Andres
Duany, the New Urbanism evangelist, carries a
carousel of slides to illustrate his speeches with
real-world examples of atrocious urban design. For
years, one of his favorites -- for all I know, he
uses it still -- was an aerial shot of the
intersection of Independence and Virginia Beach
Boulevards in the Pembroke area of Virginia Beach.
This
suburban abomination consisted of 20 or more lanes
of traffic colliding at a single point. Flanking the
thoroughfares were acres upon acres of mostly empty
parking lot. And shoved off to the edges of the
image -- separated by vast distances that no sane
person would negotiate on foot -- were isolated
stores and office buildings. Clearly, Duany would dead-pan with his
inimitable sarcasm, Virginia Beach had designed the
community for the care and feeding of
automobiles. People evidently did not figure into
the equation.
It
may be time for Duany to find a new slide.
Pembroke,
the
least likely of locations, is undergoing a thorough-going transformation. Several blocks are blossoming with high-rise towers,
parking decks, condominiums, stores, offices and
restaurants. The streets are bustling with business executives, lunch goers,
errand runners, even joggers.
Foot
traffic through Fountain Square Plaza
What's
more, Burrell Saunders, the architect of that
transformation, predicts that it is a matter of only
a few years before the entire area, known as Town
Center, evolves into an urban hub second only to downtown
Norfolk in prominence in downtown Hampton Roads.
In
what had been an asphalt wasteland a few years ago, developers have brought online 300,000
square feet of office space, a comparable amount of
retail, 342 apartment units and a 176-room hotel. Under construction
today are another 42,000 square feet of retail, a 1,200-seat performing arts center
and a 37-story hotel/residential tower -- which will
be the tallest building in Virginia. All told: about
$400 million in investment.
The
project is moving faster than even he'd dreamed
possible, says Saunders, a principal in CMSS Architects and a proponent of the project since it
was first conceived some 20 years ago. Many people
mocked the idea of a "downtown" district
for Virginia Beach where nothing but malls and big
boxes had existed, but now that the projects are
taking shape, attitudes are changing.
Town Center
has become a destination. "The
community loves it," Saunders says. "People come here all
the time. For every one of the naysayers over the
years, there are dozens of people using it."
Town
Center clearly offers lessons for Virginia Beach, a
locality that is a "city" in name only.
With the second-largest population of any
jurisdiction in the Commonwealth, Virginia Beach
consists of a narrow urban enclave clinging to the
waterfront amidst an expanse of scattered,
disconnected, low-density sprawl. Seeing the success of Town Center,
Saunders says, city officials now are looking for
other locations where adding density can catalyze
similar re-development.
The
evolution of Pembroke into an urban center provides
an important lesson for other Virginia localities as
well: The most important thing that jurisdictions
can do is get out of the way.
In Saunders' view,
Virginia Beach's main contributions were twofold:
scrapping the zoning codes and other regulations
that locked development into expensive and
inefficient "sprawl" mode, and
creating a Tax Increment Financing District for the
development of structured parking and infrastructure
improvements. Once the city
let developers exercise their problem-solving
ingenuity, growth took off.
A
coalition of private business interests -- led by
Saunders, Gerald Divaris, Frederick Napolitano and
Richard Olivieri --
willed the urban center into existence in the face
of initial skepticism and apathy on the part of
city government. The city eventually
came on board with funds of its own: contributing to
parking, streetscapes, and other infrastructure
improvements with the increased tax revenue flowing
from the new development itself.
For
those who think that re-working failed suburbs is a
process that will take generations, Saunders'
assessment of Pembroke is profoundly optimistic.

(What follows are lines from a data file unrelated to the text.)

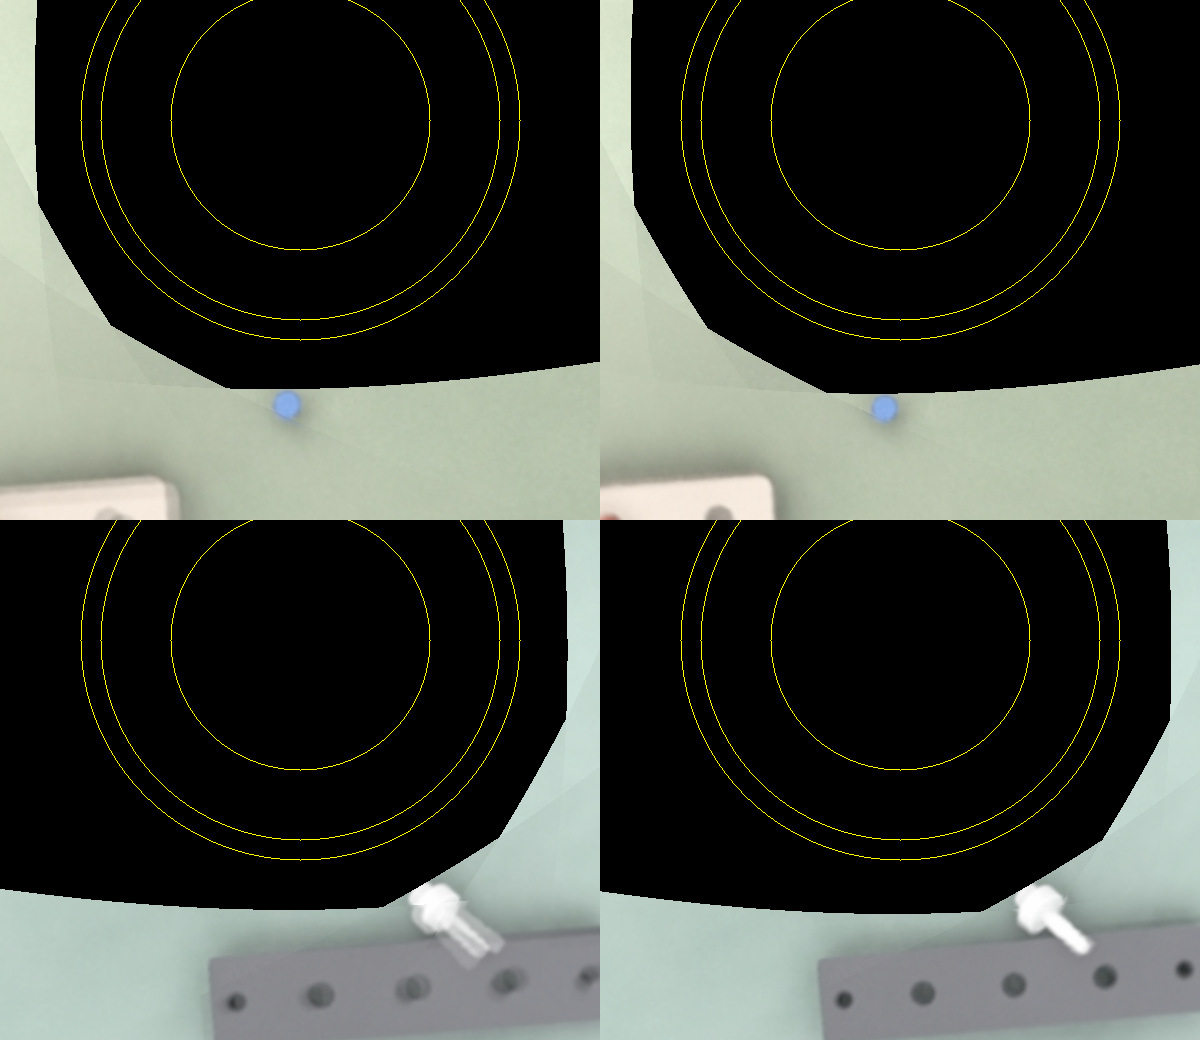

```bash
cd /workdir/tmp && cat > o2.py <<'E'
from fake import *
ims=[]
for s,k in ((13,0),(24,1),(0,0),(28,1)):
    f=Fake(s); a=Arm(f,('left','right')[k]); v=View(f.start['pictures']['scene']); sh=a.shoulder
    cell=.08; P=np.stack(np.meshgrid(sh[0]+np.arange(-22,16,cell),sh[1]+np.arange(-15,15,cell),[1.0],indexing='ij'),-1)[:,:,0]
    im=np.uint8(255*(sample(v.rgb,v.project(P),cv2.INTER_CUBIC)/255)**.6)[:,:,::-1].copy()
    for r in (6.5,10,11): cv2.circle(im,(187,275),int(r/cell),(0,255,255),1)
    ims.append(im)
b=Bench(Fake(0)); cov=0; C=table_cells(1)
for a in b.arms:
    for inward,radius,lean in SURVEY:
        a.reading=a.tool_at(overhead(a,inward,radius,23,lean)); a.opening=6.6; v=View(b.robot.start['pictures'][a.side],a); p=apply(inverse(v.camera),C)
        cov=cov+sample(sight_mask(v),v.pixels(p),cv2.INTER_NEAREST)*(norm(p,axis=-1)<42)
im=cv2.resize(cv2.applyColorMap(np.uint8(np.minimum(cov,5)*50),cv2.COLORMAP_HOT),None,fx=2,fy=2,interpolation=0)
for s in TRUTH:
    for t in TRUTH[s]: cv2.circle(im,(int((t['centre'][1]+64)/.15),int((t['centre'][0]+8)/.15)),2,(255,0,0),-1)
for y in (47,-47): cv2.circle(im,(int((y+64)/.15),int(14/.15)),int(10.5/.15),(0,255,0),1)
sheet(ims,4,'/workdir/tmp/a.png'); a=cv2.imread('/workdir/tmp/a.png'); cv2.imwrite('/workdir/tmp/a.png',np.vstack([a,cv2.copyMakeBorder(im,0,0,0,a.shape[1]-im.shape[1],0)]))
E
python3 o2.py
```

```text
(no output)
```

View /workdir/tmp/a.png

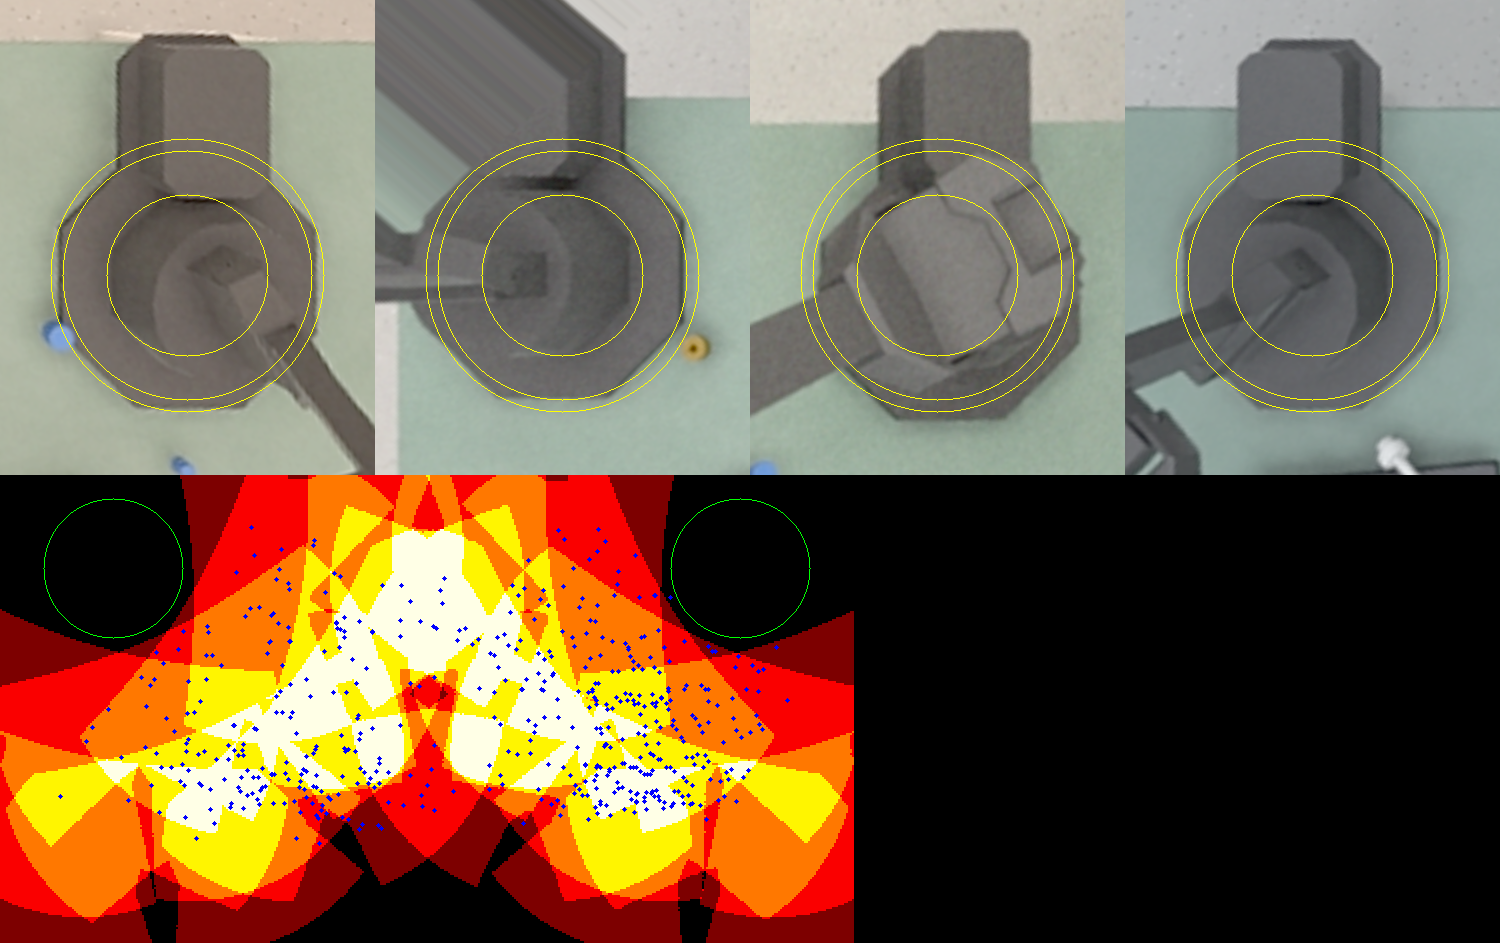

Yes, developers and city officials should approach
their task with a 50-year planning horizon. "A
city," he says, "should be built to serve
generations." But Town Center has demonstrated
that it's possible to transform large pieces of the
physical environment in just a few years.
Furthermore,
insists Saunders, Virginia doesn't need to spend
mega-billions of dollars on new road and transit
projects to ameliorate traffic congestion.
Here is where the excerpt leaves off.